Well, at least that is not in dispute then. We are all agreed that the Western Cape has no genuine democratic voice. The only difference it seems is that the CIAG, and no doubt the majority of Western Cape citizens, do not find it quite so funny as De Vos.

Returning now to the law.

There is no supreme constitution

De Vos speaks as though constitutional law is some fait accompli, yet his counterpart at the University of Pretoria, Prof. Koos Malan, wrote a book which was published in 2019, titled “There is no supreme constitution”. Malan states:

“None of the articles of faith of the South African constitution are plausible. The constitution is not supreme and entrenched. Subject to socio-political forces, it changes constantly and often profoundly, regardless of stringent amendment requirements”.
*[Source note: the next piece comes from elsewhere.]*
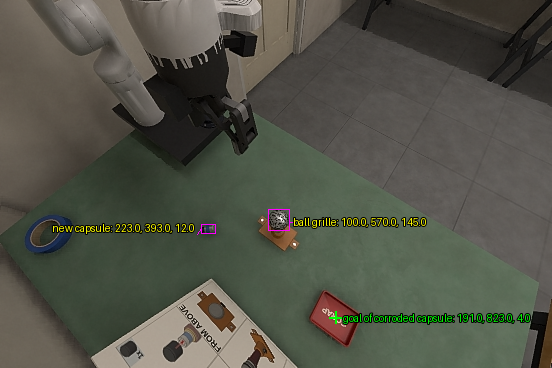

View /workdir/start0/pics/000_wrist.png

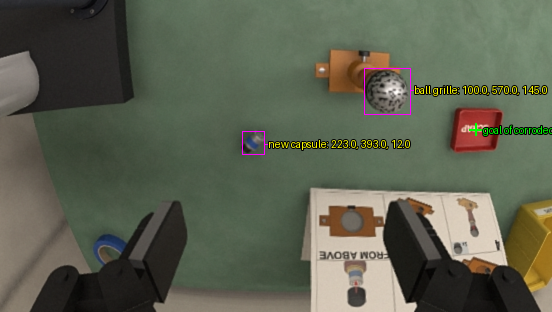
Constitutional law must also be considered in the context of both natural law and international law.

Section 39 (1)(a) of the South African constitution states:

“When interpreting the Bill of Rights, a court, tribunal or forum (b) must consider international law”

Section 233 further states:

“When interpreting the law, every court must prefer any reasonable interpretation of the legislation that is consistent with international law over any alternative interpretation that is inconsistent with international law”
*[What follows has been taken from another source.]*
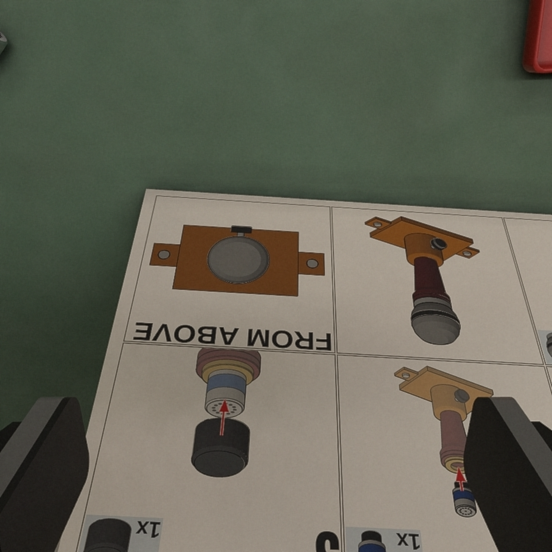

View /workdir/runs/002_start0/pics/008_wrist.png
What does international law say?

The international covenant of civil and political rights states (article 1):

“All peoples have the right to self-determination. By virtue of that right they freely determine their political status and freely pursue their economic, social and cultural development”.
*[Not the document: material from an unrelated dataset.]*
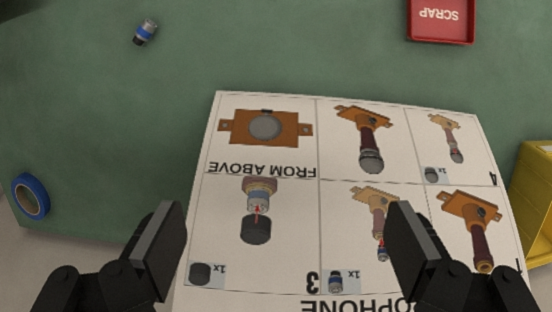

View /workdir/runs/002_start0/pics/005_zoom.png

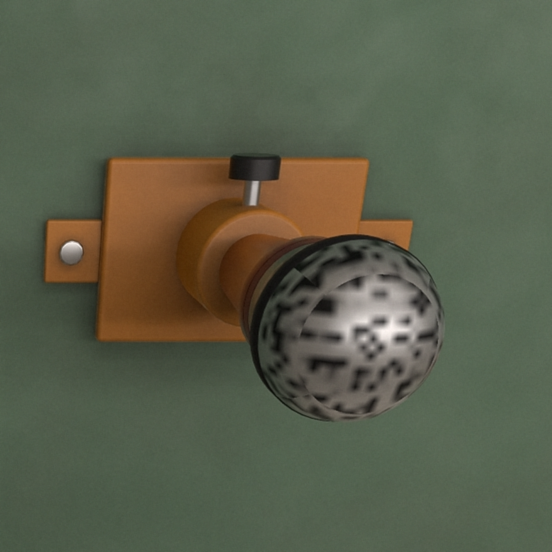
Should they so wish to be described, the Western Cape populace qualify as peoples, distinct from the peoples of South Africa.

Then we have natural law.

Was the much-lauded South African constitution created as a vehicle by which to suppress the democratic wishes of the majority of Western Cape citizens, the only province which expressly opposes the policies and conduct of the South African national government?

The professors can duke out the legal details, let us just all be aware that De Vos’s motivations are political not legal, and that his position is a disputed opinion, and not a fact.

What about historical precedent?

The CIAG needs only to point De Vos to history in order to illustrate their point.

Bangladesh seceded from Pakistan despite the latter’s objections. Kosovo seceded from Serbia despite Serbia’s objections, and with the International Court of Justice advising that there is no prohibition of the (unilateral) declaration of independence under international law. Estonia, Latvia, Lithuania, Croatia, Slovenia, East Timor, South Sudan. The list goes on.

Closer to home, did the previous South African constitution prevent the end of apartheid, or Namibian independence? Countries secede on a regular basis, and the constitutional law of the parent state is almost never an insurmountable object if the other conditions required by international law are in place.

In this regard De Vos’s article may prove incredibly helpful to the independence cause. Where the parent state is unwilling to countenance a politically negotiated settlement, international recognition often becomes the deciding factor. The seceding people are required to demonstrate that they have pursued every reasonable avenue of recourse to obtain meaningful self-determination. The very public declaration by a constitutional law professor that those people have no possible prospect of ever obtaining self-determination, and that the self-determination clause in the constitution was in fact a con-trick, may yet prove very helpful indeed. Perhaps foreign governments will be reading De Vos’s article in due course.

Law must not distract us from what is most important

No article on Western Cape independence should ever conclude with a legal argument.

The central theme of independence is the freedom of a people to collectively and democratically decide how and by whom they must be governed. The people of the Western Cape cannot be enslaved to the ideological suicide of the African National Congress, the Economic Freedom Fighters, or the political will of South Africa’s other 8 provinces.

Let us rather ask the decisive question “Is it in the best interests of the Cape people to remain in a relationship with South Africa?”

If the people of the Western Cape decide no, then the law, whether de Vos likes it or not, will simply have to accommodate that.